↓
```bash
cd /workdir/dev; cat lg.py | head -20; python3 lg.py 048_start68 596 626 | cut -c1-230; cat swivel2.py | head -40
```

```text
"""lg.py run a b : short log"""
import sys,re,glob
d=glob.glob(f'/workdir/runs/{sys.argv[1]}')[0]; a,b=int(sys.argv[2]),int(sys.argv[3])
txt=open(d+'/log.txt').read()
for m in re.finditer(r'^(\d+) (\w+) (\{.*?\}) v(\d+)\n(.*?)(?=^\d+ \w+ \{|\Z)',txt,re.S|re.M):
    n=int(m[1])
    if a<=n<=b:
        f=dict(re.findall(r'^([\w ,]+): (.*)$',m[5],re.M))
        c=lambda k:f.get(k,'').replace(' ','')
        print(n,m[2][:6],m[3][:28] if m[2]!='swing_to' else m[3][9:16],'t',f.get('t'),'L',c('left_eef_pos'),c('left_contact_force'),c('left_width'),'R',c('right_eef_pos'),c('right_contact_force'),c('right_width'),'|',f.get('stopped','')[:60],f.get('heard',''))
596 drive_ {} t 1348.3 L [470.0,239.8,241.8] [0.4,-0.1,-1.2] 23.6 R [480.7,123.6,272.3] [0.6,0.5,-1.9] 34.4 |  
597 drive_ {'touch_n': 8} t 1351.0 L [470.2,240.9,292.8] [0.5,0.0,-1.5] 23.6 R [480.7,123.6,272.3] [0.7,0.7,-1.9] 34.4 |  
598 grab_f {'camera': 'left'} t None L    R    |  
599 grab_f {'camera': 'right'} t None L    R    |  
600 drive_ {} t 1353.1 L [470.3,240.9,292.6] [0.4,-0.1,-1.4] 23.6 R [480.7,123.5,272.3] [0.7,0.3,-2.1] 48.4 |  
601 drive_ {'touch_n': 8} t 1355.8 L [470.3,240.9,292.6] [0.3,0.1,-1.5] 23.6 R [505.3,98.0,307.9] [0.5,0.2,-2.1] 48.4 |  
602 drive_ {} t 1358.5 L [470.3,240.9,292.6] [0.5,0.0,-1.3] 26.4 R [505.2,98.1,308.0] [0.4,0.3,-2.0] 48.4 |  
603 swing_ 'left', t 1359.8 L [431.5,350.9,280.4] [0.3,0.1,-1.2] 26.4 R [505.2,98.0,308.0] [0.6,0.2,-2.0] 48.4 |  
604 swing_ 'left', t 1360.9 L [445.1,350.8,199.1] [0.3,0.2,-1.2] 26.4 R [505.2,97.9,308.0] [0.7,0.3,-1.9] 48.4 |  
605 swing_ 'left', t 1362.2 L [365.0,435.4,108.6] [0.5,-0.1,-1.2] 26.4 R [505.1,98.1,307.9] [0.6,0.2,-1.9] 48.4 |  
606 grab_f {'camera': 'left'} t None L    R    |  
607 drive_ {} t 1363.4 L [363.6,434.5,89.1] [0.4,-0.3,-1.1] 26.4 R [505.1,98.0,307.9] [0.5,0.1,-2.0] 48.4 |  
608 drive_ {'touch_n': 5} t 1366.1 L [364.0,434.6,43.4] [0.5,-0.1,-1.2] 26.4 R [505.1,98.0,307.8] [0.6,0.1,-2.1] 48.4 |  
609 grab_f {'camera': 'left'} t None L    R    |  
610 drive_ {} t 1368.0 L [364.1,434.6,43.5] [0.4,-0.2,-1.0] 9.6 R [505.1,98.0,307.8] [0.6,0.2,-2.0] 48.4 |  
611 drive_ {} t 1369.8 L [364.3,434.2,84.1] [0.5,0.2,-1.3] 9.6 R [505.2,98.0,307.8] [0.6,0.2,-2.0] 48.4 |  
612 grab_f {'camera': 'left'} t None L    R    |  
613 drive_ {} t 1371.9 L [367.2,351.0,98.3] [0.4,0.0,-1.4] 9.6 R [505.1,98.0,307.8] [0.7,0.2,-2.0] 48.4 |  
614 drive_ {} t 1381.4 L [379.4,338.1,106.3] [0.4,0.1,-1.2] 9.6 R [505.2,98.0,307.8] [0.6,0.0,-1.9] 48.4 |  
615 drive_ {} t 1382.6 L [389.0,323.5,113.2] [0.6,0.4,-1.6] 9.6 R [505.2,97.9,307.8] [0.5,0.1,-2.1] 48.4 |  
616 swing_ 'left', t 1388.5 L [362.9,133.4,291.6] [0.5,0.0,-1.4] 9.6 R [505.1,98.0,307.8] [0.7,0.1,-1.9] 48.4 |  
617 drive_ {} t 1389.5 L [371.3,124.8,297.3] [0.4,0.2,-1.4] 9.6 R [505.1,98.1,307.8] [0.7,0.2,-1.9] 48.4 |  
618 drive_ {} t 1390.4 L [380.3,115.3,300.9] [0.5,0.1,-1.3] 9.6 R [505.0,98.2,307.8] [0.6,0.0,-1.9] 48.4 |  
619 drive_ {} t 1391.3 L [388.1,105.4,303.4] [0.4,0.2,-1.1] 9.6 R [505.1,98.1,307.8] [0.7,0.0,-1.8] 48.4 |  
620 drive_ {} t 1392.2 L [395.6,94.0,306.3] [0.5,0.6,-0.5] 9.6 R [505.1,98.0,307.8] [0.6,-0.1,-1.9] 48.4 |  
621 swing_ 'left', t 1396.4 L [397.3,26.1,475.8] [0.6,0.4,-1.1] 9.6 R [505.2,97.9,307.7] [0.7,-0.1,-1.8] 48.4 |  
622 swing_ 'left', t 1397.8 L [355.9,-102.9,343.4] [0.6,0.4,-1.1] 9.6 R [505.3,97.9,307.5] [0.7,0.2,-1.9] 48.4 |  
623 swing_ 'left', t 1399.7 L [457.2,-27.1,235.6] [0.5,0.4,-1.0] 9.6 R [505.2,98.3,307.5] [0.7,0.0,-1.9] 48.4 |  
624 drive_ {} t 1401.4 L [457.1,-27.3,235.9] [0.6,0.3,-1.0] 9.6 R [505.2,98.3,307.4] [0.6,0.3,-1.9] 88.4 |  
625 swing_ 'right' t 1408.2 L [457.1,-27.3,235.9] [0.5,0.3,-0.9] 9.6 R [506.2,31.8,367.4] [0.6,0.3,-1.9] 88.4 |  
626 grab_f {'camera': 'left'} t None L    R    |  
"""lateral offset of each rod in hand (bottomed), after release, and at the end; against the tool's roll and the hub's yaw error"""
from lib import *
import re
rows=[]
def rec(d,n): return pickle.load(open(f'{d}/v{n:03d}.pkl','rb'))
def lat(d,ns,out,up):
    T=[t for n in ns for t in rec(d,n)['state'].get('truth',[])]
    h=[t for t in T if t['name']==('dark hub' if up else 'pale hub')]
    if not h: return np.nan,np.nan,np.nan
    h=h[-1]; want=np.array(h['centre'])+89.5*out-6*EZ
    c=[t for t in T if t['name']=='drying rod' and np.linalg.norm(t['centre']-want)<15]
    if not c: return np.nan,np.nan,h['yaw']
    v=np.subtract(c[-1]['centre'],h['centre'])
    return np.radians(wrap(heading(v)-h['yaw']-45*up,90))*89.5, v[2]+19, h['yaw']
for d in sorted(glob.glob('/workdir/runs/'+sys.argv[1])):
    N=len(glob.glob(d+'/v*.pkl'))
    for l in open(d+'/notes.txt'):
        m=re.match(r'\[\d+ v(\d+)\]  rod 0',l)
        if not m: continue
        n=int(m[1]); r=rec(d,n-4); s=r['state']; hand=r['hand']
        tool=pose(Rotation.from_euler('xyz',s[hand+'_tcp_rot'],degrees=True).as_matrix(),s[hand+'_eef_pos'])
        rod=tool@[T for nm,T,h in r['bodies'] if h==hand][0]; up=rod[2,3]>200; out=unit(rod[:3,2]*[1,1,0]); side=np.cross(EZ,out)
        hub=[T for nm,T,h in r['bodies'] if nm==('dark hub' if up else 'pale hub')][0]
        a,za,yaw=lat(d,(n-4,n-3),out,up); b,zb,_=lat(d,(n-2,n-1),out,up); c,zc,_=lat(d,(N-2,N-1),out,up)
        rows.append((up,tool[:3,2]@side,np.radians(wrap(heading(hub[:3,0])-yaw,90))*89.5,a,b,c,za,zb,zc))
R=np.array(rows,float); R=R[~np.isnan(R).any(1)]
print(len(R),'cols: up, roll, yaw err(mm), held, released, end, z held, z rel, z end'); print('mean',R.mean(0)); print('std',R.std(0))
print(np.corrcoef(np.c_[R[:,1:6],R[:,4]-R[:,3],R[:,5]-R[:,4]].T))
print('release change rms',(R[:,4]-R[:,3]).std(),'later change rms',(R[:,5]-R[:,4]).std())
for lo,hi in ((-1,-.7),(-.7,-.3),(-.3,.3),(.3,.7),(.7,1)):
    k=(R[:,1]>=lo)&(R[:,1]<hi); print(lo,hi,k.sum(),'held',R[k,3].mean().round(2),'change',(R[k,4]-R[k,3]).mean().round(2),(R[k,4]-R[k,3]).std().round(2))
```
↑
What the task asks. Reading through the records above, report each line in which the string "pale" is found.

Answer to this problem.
    h=[t for t in T if t['name']==('dark hub' if up else 'pale hub')]
        hub=[T for nm,T,h in r['bodies'] if nm==('dark hub' if up else 'pale hub')][0]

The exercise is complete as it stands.